Virginia Betancourt hizo que las cosas sucedieran. En 1975 recibió una institución que sólo existía “nominalmente” y que contaba con 2.149.522 volúmenes; y en 1998 la dejó con una red nacional, una sede central de las más modernas de la región, un amplio servicio audiovisual, una heremoteca bien cuidada, numerosos convenios internacionales y 8.420.201 volúmenes. Pero así como toda esta institucionalización fue producto de la democracia y sus valores, la crisis del sistema y su colapso, le marcaron otro destino. Ya no hubo con quién negociar hacia arriba. A casi dos décadas y media de la salida de Virginia Betancourt de la dirección de la Biblioteca Nacional, todo indica que aquella institucionalización se detuvo, e incluso, en muchos aspectos retrocedió. Si no ha vuelto a ser una institución del todo “nominal”, se debe en gran medida a su legado, pero veinte años (y sobre todo estos veinte años vividos que ha vivido Venezuela) pueden ser muchos. Por eso es tan importante este libro: en sus páginas hallan los venezolanos actuales, sobre todo los más jóvenes que no conocieron aquello, la referencias de una forma de administrar con eficiencia la cosa pública, un repertorio de prácticas y valores que han de ser claves en la hora de la reconstrucción.

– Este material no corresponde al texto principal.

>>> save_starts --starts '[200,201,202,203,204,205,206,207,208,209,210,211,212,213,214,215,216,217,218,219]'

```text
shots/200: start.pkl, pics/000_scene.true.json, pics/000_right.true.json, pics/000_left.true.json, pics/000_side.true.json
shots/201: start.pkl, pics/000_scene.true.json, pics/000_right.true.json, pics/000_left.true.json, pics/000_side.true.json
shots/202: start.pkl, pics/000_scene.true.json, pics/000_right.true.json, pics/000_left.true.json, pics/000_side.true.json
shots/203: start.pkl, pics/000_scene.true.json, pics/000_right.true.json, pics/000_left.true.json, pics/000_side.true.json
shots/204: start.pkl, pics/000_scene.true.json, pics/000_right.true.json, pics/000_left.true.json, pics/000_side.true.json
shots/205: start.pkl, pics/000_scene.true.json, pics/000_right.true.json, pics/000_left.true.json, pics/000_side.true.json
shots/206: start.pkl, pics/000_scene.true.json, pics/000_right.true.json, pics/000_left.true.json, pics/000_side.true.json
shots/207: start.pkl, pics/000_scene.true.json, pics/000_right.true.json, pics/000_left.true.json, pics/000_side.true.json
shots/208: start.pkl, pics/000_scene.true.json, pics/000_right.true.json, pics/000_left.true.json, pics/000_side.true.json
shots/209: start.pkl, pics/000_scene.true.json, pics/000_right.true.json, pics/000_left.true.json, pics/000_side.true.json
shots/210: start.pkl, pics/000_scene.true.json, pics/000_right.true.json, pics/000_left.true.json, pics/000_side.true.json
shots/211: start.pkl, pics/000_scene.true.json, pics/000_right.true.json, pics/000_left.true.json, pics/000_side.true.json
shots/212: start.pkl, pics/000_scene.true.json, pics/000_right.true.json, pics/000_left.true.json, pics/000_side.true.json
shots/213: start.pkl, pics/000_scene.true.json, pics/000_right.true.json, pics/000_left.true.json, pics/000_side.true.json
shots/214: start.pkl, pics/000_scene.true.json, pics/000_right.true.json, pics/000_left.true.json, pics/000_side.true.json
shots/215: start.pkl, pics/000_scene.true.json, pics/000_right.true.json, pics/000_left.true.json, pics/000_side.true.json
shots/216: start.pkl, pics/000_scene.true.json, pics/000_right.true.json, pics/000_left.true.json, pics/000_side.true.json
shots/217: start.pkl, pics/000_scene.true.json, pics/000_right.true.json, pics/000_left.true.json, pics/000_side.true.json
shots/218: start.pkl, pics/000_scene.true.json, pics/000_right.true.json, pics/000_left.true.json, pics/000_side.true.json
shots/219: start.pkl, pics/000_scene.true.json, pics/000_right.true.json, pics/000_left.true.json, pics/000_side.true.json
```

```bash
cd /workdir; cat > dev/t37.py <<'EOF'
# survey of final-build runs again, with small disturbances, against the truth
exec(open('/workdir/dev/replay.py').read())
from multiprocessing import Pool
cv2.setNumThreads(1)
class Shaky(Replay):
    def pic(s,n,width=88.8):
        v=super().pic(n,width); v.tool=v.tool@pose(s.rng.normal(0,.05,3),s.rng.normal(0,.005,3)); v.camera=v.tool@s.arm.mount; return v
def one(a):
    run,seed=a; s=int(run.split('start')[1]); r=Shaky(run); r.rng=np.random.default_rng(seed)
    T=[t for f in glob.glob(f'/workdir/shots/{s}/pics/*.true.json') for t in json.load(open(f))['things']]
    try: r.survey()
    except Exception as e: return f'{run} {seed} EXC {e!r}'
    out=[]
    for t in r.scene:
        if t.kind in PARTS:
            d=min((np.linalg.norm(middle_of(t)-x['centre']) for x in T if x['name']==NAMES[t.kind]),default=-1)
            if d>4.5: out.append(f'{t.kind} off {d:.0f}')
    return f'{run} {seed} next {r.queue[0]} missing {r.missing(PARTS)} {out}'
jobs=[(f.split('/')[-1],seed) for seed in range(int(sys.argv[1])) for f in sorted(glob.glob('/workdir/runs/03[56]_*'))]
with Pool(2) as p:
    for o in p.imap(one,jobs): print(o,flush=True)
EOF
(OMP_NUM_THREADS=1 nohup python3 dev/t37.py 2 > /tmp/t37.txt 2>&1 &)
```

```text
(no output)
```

Es imposible terminar esta reseña sin un personal de reconocimiento a Virginia Betancourt, con quien el autor ha compartido tantas empresas intelectuales en la nueva etapa que siguió a su salida de la Biblioteca Nacional, tan activa y socialmente provechosa como siempre. Repasando sus ejecutorias, no puede menos que decir ¡gracias Virginia por todo lo hecho! Quien escribe pasó horas felices y fundamentales de su formación en distintas bibliotecas de Caracas. Durante sus años de adolescencia y formación universitaria encontró solaz, libros que devoró con interés y mucho material para estudiar e investigar. Recuerda con especial cariño a Jorge López Falcón, amoroso guía de la Sala Arcaya, cuya muerte aún nos estremece. Iván Drenikoff era amigo de mi papá por eso y un recuerdo entrañable de la infancia, con su conocimiento de casi todo. Arturo Álvarez de Armas es otro amigo y profesional extraordinario que encarna mucho de lo que hizo grande a la Biblioteca Nacional y de lo que la hará volver a florecer.
* El presente texto apareció inicialmente en Debates IESA, 16 de agosto de 2022.